The men were all Greenlandic and had lived in Block P. They were aged between thirty and forty years, and there was no mention of any unusual features. They were, he presumed, men who had grown up in Inuit villages and spent more time hunting and fishing than going to school. Nor was there anything unusual about the men’s height and chest measurements. They were smaller than your average Danish man, but that was to be expected.

Only the manner of the men’s deaths was remarkable. All four had been flayed and gutted from the groin to the breastbone, and their insides cut from their body with a sharp tool—an ulo, according to the police investigation. So the intestines hadn’t been ripped from their bodies, but cut free.

In the final report, which had been requested by a different police officer to the first three, several observations were listed. On closer examination, there was evidence that the last two victims had had a soft object stuffed into their mouths during the attacks. The earlier victims could not be examined for similar evidence as they had already been cremated. Further examination of the last two victims also suggested that the men had been gutted and had several of their internal organs removed while they were still alive. The skin, however, had definitely been flayed from their bodies after the intestines had been cut out.

His mobile buzzed and Matthew quickly answered it.

‘Sounds like there might be a witness to the killing on the ice cap,’ his editor said. ‘Seeing as you were out there, I thought you might be interested.’

‘What do you have in mind?’

‘I want you to find him and hear what he has to say. He’s a fisherman, and as far as I can gather he saw a man come ashore early this morning, covered in blood and carrying a black sack.’

‘And where will I find him?’

‘I believe he called the police while he was still at sea, but his boat will dock in about an hour. It’s down by the little harbour behind the public swimming pool. Could you check it out? Not many boats come in there, so you can’t miss him.’

Matthew rang off, got up and opened the balcony door while he lit a cigarette. A cool mist brushed his face and naked upper body before finding its way deep into his lungs. The fog came and went between the buildings.

He placed both hands on his stomach. The cigarette dangled from the corner of his mouth. He frowned, then went inside to the kitchen, pulled out the top drawer and brought a chef’s knife back to the balcony. He closed his eyes and concentrated as he rested the tip of the knife just below his rib cage. Then he trailed the knife softly over his belly in one slow movement.

‘What the fuck do you think you’re doing? Have you gone completely mental?’

‘Shit,’ Matthew muttered and slipped the hand with the knife behind his back. The voice belonged to Malik. Matthew took the cigarette out of his mouth. ‘I was just trying something out,’ he called down towards the road, where Malik was staring up at him.

‘Seeing as you live in a country with the world’s highest suicide rate, could you not stand there wearing next to nothing and waving a knife around?’ Malik called back, craning his neck to get a better view of the second-floor balcony.

Matthew shook his head. ‘Sorry… Why don’t you come upstairs and I’ll tell you all about it?’

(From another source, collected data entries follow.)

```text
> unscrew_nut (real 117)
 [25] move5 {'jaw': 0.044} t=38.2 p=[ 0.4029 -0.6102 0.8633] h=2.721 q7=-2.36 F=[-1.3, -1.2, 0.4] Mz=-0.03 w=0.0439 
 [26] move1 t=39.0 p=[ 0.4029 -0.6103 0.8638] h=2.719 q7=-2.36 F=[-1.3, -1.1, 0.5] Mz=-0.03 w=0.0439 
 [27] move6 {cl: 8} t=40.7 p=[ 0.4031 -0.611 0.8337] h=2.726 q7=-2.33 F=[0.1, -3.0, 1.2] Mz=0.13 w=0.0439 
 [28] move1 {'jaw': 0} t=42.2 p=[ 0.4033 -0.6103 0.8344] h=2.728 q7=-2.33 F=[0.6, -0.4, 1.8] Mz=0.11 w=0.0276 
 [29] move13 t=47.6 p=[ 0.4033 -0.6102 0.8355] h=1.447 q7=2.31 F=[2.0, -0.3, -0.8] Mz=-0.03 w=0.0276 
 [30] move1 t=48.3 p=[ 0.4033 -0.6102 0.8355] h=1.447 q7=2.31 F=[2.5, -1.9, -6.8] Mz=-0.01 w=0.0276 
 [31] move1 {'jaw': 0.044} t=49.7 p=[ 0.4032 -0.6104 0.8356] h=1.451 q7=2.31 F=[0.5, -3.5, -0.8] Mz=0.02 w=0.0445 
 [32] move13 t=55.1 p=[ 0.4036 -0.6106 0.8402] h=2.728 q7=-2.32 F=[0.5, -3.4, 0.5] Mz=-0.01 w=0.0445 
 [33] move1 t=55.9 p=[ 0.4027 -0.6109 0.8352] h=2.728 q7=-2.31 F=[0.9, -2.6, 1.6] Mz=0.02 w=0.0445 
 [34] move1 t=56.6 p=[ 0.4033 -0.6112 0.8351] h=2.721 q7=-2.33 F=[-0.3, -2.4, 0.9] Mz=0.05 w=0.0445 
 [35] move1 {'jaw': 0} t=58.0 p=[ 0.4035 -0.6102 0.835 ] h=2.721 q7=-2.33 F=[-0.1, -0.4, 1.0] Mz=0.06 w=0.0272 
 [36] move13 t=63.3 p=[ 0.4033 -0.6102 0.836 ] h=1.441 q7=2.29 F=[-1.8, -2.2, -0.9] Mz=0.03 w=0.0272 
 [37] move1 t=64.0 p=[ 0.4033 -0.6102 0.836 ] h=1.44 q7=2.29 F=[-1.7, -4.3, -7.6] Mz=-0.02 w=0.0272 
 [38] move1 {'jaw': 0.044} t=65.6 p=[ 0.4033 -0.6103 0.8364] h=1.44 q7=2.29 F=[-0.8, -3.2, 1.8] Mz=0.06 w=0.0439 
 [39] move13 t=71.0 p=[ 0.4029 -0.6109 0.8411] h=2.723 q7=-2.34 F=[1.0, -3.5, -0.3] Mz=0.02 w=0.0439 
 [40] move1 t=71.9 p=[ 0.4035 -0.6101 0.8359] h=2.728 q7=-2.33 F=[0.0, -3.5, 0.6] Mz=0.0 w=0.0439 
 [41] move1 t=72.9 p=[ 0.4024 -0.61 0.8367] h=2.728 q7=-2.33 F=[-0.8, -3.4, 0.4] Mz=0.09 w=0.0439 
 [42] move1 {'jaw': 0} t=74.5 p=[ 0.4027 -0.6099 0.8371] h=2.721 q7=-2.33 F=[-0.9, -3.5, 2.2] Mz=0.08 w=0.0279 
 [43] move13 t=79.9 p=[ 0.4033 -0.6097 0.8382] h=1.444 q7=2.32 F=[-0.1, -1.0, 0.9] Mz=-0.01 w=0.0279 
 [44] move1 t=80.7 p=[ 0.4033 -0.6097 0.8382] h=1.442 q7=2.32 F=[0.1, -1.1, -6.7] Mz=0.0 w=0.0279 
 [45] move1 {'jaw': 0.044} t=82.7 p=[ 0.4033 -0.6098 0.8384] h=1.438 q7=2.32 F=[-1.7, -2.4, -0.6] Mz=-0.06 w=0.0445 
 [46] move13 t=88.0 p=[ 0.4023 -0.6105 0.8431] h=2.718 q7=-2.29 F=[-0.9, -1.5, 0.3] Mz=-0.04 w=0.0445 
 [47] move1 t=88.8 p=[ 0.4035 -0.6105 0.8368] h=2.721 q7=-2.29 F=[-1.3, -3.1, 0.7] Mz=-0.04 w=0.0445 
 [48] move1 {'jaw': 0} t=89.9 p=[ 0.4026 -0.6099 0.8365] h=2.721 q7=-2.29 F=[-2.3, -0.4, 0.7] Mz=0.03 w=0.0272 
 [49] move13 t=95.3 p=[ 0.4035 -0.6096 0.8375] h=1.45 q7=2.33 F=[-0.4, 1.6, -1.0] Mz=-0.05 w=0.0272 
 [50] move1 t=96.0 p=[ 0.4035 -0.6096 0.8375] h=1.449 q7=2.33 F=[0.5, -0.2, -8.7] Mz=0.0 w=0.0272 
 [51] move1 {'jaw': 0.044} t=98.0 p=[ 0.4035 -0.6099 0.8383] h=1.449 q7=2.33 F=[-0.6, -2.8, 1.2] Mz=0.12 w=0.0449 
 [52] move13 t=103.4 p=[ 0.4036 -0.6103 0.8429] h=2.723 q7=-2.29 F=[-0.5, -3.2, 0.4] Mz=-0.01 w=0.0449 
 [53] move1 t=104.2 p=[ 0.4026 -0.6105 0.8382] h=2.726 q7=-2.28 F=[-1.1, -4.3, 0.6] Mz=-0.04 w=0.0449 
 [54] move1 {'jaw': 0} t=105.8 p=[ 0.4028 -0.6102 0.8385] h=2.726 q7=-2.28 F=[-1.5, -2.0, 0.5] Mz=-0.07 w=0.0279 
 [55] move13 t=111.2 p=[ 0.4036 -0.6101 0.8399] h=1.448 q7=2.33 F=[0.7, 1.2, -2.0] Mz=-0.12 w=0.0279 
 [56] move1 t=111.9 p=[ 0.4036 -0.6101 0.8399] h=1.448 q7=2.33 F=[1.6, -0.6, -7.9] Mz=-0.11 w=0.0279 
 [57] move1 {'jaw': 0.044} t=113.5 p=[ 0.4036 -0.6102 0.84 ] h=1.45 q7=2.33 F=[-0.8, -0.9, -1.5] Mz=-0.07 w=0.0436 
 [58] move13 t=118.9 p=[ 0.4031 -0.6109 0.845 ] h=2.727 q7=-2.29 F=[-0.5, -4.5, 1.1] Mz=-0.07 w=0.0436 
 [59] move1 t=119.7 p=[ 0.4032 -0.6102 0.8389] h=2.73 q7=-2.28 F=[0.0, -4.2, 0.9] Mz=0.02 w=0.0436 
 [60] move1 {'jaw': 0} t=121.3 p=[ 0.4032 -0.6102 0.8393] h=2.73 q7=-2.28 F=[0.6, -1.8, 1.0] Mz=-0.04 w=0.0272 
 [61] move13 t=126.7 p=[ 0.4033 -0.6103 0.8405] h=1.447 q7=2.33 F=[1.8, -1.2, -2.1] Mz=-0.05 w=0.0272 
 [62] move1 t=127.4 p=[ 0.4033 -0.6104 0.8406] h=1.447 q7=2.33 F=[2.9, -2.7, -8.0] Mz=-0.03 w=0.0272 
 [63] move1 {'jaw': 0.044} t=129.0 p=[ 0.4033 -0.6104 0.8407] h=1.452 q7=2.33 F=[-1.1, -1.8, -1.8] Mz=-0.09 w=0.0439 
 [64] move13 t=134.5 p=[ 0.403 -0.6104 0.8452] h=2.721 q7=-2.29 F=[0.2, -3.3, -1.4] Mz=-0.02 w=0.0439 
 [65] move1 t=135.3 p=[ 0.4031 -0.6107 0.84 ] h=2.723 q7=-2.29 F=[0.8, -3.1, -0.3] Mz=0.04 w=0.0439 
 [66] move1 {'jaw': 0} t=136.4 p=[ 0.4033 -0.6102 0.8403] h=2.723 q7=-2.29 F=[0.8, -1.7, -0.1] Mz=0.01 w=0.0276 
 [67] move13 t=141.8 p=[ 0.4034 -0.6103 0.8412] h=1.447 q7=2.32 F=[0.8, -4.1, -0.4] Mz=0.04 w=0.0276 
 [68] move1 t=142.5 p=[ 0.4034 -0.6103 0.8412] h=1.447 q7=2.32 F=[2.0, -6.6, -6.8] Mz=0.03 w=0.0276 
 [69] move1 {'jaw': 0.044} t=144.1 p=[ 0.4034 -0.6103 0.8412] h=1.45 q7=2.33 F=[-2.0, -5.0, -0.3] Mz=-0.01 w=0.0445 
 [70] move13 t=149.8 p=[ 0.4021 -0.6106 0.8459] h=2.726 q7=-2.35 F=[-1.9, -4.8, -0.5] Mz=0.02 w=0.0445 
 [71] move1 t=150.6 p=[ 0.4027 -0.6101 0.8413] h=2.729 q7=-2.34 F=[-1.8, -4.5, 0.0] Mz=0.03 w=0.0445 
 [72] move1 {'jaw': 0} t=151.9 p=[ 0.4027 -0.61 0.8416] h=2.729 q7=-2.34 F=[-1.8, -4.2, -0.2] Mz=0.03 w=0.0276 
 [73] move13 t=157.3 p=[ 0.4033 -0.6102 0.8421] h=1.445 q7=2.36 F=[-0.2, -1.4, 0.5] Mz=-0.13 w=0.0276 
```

‘No, get yourself down here now. You’re coming with me. Some fishermen have found a body in the water out between the islands, and they think it’s been dead for quite some time.’

12

The two men drove to the Atlantic Port in Malik’s old Honda, which was in reasonable shape even if the exhaust fumes were practically black. Then again, the car didn’t have too many miles on it, as Malik only drove around Nuuk, and the short distance out to Qinngorput, where his girlfriend lived. If you wanted to go further than the rocky outskirts of Nuuk, you had to leave your car on the last patch of tarmac, ice or gravel and make your way on foot or by boat. No roads led out of Nuuk. No roads led into it. This applied to every town in Greenland. Nuuk was Nuuk, and the only thing surrounding the town and its sixteen thousand residents was mountains, sky or sea.